Preservação do patrimônio histórico
No ano 2000, Aracati teve o núcleo urbano tombado pelo Instituto do Patrimônio Histórico e Artístico Nacional como patrimônio nacional. Glaucia assevera que a parceria mantida com o Iphan é excelente e que o Órgão os auxilia com sua tecnicidade. Conforme explica a primeira-dama, várias obras de recuperação, reforma e restauro desse rico acervo pertencente ao Aracati foram feitas e arcadas pela própria Prefeitura. Obras que estavam paradas, foram finalizadas e complementadas também pela administração local, como é o caso do Teatro Francisca Clotilde, fazendo com que a população se apropriasse desse novo equipamento. Além disso, outros prédios históricos foram adquiridos pela Prefeitura que, por sua dimensão e importância, já foram recuperados ou estão com obras em andamento.
Setor do Desenvolvimento Social
Outro campo de forte atuação de Glaucia Maia é o desenvolvimento social. Por sua iniciativa, foi realizada licitação no município para que uma empresa capacitasse e qualificasse os artesãos para o mercado atual, com design moderno. “Foi desenvolvida uma bela coleção lançada em desfile no III Festival Gastronômico. Nessa área, tivemos o Sebrae como parceiro que trouxe diversos cursos e a Ceart que avaliou e certificou alguns de nossos artesãos”, pontua. Ainda na Secretaria do Desenvolvimento Social, foi criada a “Conversa Rosa”, onde reuniões são realizadas em diversas localidades com a participação da mastologista Dra. Ayla Gonçalves, de forma voluntária, orientando as mulheres a como detectarem precocemente o câncer de mama e alertando para a importância de realizarem o exame anualmente.
Projetos e planos futuros
“Diversos projetos, sugestões e ideias no campo da arquitetura e urbanismo foram executados e concluídos na primeira gestão. Agora, num segundo mandato, muito mais ainda temos em ideias a serem entregues à população. Posso citar a Praia Acessível em Majorlândia, em parceria com o Governo do Estado, local onde projetamos e já construímos um grande platô, equipamento de lazer e orgulho da localidade”, adianta a primeira-dama. “Teremos uma praia absolutamente acessível para pessoas com deficiência. Elas poderão acessar a faixa de areia e o mar, com cadeiras especiais e toda a infraestrutura necessária”, orgulha-se.

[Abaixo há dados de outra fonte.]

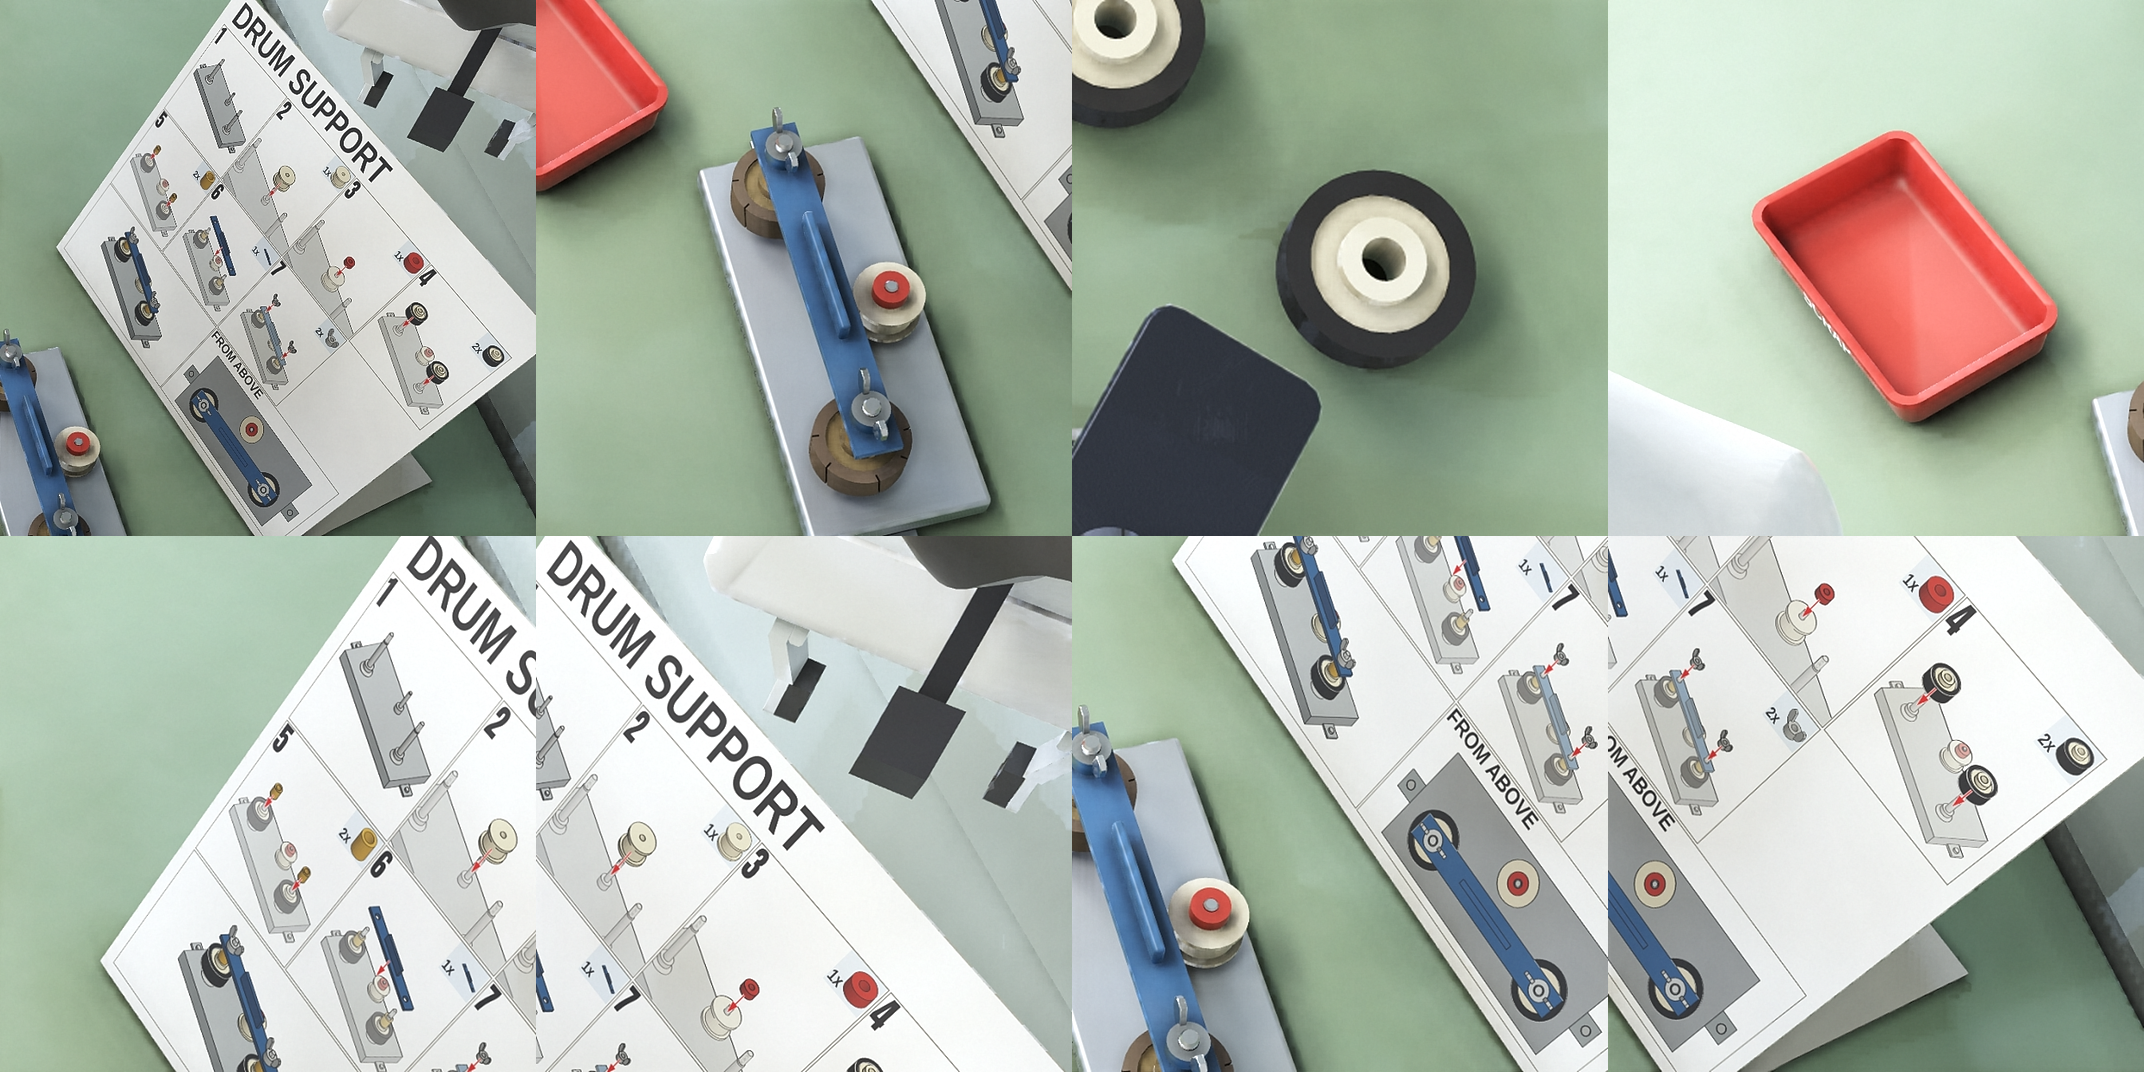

À medida que a conversa avança, percebo que o sentimento de dever cumprido da arquiteta Gláucia Maia dura pouco, e vai dando espaço para dezenas de outras ideias. “Já imaginou levarmos esse entendimento para todas as cidades do Ceará? Levarmos esse conceito da preservação dos espaços públicos, da transformação das praças em locais de maior convivência, reduzirmos a sensação de calor, ocuparmos melhor áreas vulneráveis? ”. Ela me pergunta com a certeza de que não tenho outra alternativa a não ser concordar. “Devemos conscientizar as pessoas de que a cidade é de todos e é feita para todos. E provamos com o exemplo de Aracati que isso é possível e, mais ainda, muito importante”, completa. Agora, segundo ela, o desafio é dar o passo adiante e levar dignidade às famílias mais vulneráveis no atendimento da assistência técnica da habitação popular, implantando banheiros nas residências da parcela da população extremamente desfavorecida. “Esse projeto está sendo planejado através de pesquisas e estudos baseados em exemplos de diversas cidades e que desejo iniciar brevemente. Ao concluir este importante projeto, agregado a tantos outros, deixaremos um legado para o Aracati da responsabilidade de cuidar da cidade e dos que nela habitam, pois, sem cuidar, nada floresce. E isso cabe perfeitamente em qualquer município do Estado”, finaliza.